Now *You* Have a Friend in the Diamond Business

Anybody over a certain age from the PNW has some kind of memory of The Shane Company’s dry, dry radio commercials.  I remember he was at the corner of 4th and Stewart, and I remember that slogan: “Now you have a friend in the diamond business – the Shane Company.”  Anyway, they finally gave the bear an English voice in Duolingo and he sounds exactly like those commercials.  No growl, no fun allowed.  I’m annoyed.

The Calm

Seems like the internet isn’t being very productive for me today, but I’m intentionally not following politics.  I wonder if the people I follow on social media are all glued to TV wondering if it’s time for hot war with Russia.  What are you doing today?

“You Are Loved”

I saw “You are loved” on a church sign.  Not the first time I’ve seen this sentiment but it’s the first time I can remember this occurring to me.  What’s being proposed here is that the all powerful super creator of humanity and the universe has particular care for each of us, as individuals.  Anything good that happens to us comes from that care, anything bad doesn’t matter because he’ll make up for it when you’re dead.

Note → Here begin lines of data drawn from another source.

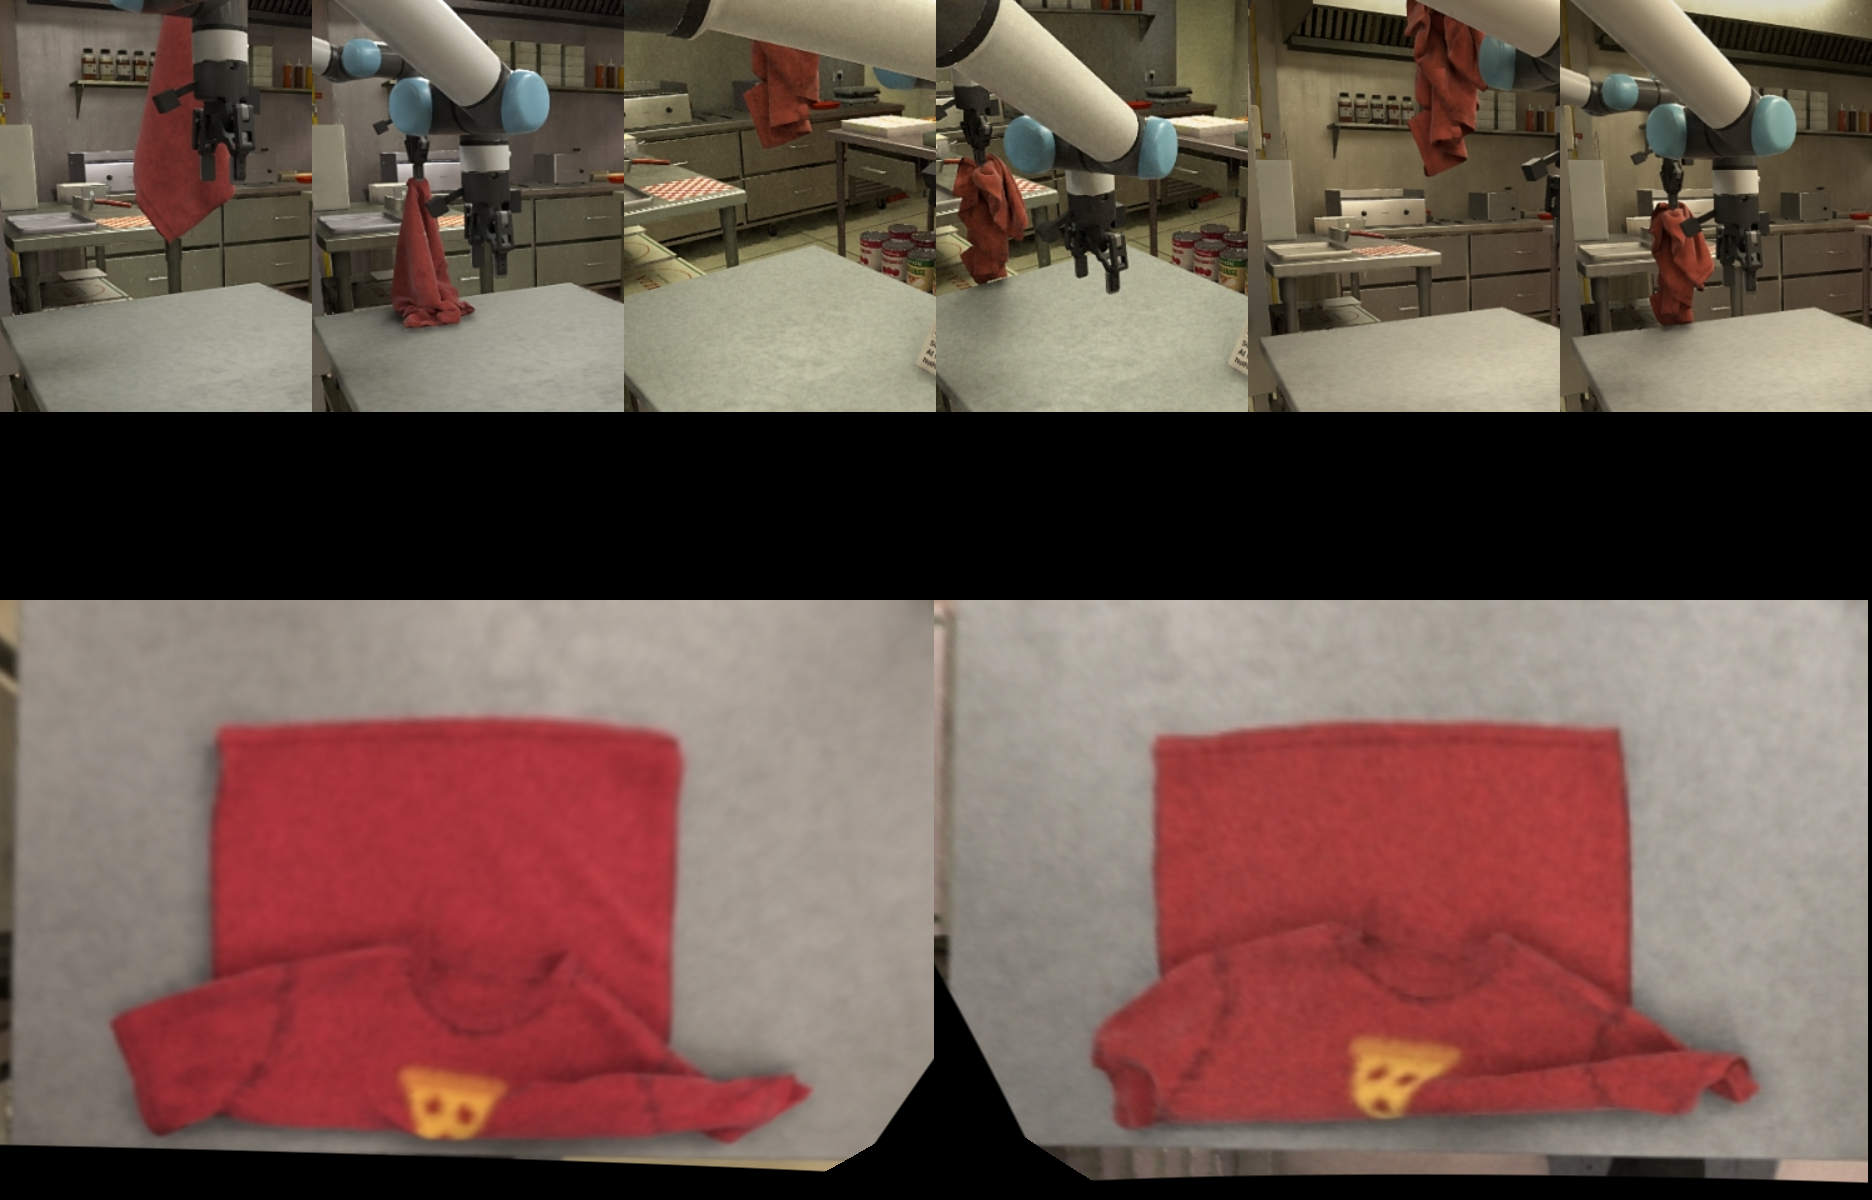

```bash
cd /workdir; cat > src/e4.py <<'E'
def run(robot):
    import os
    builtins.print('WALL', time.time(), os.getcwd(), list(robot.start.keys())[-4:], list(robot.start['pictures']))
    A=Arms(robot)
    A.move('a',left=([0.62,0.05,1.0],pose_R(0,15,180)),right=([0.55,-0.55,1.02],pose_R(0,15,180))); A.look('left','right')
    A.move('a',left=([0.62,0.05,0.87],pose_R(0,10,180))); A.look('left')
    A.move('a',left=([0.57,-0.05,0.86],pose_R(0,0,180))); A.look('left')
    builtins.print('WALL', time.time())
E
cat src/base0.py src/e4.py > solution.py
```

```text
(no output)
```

What I realized is that this lets all xtians off the hook from genuinely caring about anyone.  If young jeezy is taking care of everybody, we don’t have to do that at all.  He exhorted people to care for the poor and the ill, but clearly that is just a hobbyist pursuit – not a genuine responsibility – because god’s love is enough.

That would be a good logical excuse for why xtians hate social services, but I suspect there’s no reasoning behind it.  Rather they just don’t want to pay for the care of others and assume their religion endorses any given thing they feel as part of their conservative identity, without any need for actual knowledge of the words in the holy books.  Much like “geeks” assume they’re intelligent because it’s part of the geek social identity rather than any useful metric (assuming such are even possible).

That’s all.

Astro-Zombies

I gotta post something to bump my last post, since it has a song in my head that I’d rather not be experiencing right now.  Different people have different “palate cleansing” songs.  My bf’s mom uses Ode to Joy.  I’ve found Astro-Zombies by The Misfits is pretty good for me, but not 100% effective.  I think the more familiar I am with the earworm du jour, the easier it is to come right back.  This most recent one I haven’t heard in literal decades, but back when it was new?  Probably listened to it dozens of times.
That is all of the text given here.